Take a group of teenagers to whom singing and dancing come naturally, then throw acting into the mix.

That’s the hard part, said Ben Nordstrom, a professional actor, singer and instructor for the Muny’s new educational initiative called the Acting for Musical Theatre program. Students in grades 6 through 12 develop skills to blend acting with song and dance. Classes include improv and scene work, as well as song study and physical movement.

“Acting is more of a challenge for kids this age — being an actor and knowing who you are,” he said. “There are a few kids in the class who are Muny Teens (with experience on stage) and some who maybe haven’t done a thing, or maybe a high school show. They all have to jump into the same pool here. The goal is for them to take away some tools they can use.”
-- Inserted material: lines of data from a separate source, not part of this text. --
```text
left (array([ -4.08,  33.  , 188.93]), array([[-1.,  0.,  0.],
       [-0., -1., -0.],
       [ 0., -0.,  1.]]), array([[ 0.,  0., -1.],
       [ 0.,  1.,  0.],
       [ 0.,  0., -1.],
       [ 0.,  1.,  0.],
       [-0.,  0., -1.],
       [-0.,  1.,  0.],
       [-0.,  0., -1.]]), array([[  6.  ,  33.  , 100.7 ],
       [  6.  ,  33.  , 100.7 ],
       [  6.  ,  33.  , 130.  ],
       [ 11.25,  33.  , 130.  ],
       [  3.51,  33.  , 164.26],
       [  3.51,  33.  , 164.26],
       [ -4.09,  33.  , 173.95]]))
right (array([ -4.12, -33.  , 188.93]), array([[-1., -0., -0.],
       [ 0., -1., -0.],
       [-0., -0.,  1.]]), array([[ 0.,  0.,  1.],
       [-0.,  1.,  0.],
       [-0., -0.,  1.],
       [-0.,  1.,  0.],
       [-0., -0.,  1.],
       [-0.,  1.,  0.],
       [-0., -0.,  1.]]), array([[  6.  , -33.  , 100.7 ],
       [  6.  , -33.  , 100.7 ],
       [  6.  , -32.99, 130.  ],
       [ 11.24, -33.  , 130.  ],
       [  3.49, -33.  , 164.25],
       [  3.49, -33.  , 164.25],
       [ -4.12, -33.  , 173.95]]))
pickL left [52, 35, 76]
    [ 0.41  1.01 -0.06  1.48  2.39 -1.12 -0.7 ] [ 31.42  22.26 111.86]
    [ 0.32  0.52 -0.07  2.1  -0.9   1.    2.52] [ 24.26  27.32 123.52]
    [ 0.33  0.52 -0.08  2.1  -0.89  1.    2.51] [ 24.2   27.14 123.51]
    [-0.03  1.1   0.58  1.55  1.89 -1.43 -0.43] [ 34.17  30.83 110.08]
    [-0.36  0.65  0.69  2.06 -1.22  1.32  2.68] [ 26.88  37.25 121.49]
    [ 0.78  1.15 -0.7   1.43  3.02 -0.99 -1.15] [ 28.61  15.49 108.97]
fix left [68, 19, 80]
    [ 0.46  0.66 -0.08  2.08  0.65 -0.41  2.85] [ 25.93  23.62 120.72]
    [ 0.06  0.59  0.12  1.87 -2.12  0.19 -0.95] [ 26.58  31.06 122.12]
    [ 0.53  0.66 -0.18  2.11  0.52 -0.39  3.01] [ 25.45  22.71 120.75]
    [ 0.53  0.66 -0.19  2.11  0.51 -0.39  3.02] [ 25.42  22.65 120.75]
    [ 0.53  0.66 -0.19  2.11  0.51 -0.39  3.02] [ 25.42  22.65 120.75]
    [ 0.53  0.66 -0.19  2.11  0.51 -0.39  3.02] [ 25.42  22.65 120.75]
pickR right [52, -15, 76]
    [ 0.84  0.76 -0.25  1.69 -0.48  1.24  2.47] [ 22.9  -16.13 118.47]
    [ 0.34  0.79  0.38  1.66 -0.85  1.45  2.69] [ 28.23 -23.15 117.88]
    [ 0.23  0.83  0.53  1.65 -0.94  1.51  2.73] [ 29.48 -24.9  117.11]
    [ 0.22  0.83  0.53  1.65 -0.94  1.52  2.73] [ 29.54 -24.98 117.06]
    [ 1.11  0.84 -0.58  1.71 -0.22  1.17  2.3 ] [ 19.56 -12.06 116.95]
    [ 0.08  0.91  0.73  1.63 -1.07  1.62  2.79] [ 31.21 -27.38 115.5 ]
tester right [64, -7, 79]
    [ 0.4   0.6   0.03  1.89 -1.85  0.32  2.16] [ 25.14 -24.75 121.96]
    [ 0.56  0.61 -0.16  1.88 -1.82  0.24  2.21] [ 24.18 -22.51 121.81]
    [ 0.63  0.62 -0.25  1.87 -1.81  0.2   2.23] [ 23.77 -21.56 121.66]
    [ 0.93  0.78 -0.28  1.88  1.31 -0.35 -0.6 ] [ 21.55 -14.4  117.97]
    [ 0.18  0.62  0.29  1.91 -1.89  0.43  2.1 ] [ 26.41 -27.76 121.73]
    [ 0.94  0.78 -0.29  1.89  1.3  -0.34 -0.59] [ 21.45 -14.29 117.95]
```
The key? “Listen,” said Ben as he worked with students on scenes from musicals and had them do improv. In a recent class, improvisation involved sitting in an imaginary taxi (four folding chairs) and carrying on an unscripted conversation that changed as passengers got in and out of the cab.

“I don’t want you to ask questions! I want you to talk to one another. Listen to what that person is saying. Go from that!” Ben shouted, laughing as students switched topics/emotions/reactions in the cab. One did nothing but pretend to smoke a cigarette. Another carried an imaginary shotgun on his way to vote for Donald Trump.

There are a few kids in the class who are Muny Teens and some who maybe haven’t done a thing, or maybe a high school show. They all have to jump into the same pool here. The goal is for them to take away some tools they can use.

Ben Nordstrom on the purpose of the class

Students not in the taxi sat or stood nearby, ready to leap into the front passenger seat and get their chance to change the scene.

“Today is a great day!” shouted a grinning Alexis Wooten, 14, as she jumped in and took someone else’s place. Irritated riders stared at her.

“This is just too much for me!” a back-seat passenger moaned, putting his head in his hands. Another asked Alexis to stop being so friendly.

“I’m always like this!” said Alexis, still in character. She is a freshman at the Milburn campus of O’Fallon Township High School who has done most of her singing at church and yearns to do more.

The class has 16 students and meets from 4:30 to 6 p.m. every Thursday for 10 weeks. Another class for younger students meets on Tuesdays. The winter semester ends March 24.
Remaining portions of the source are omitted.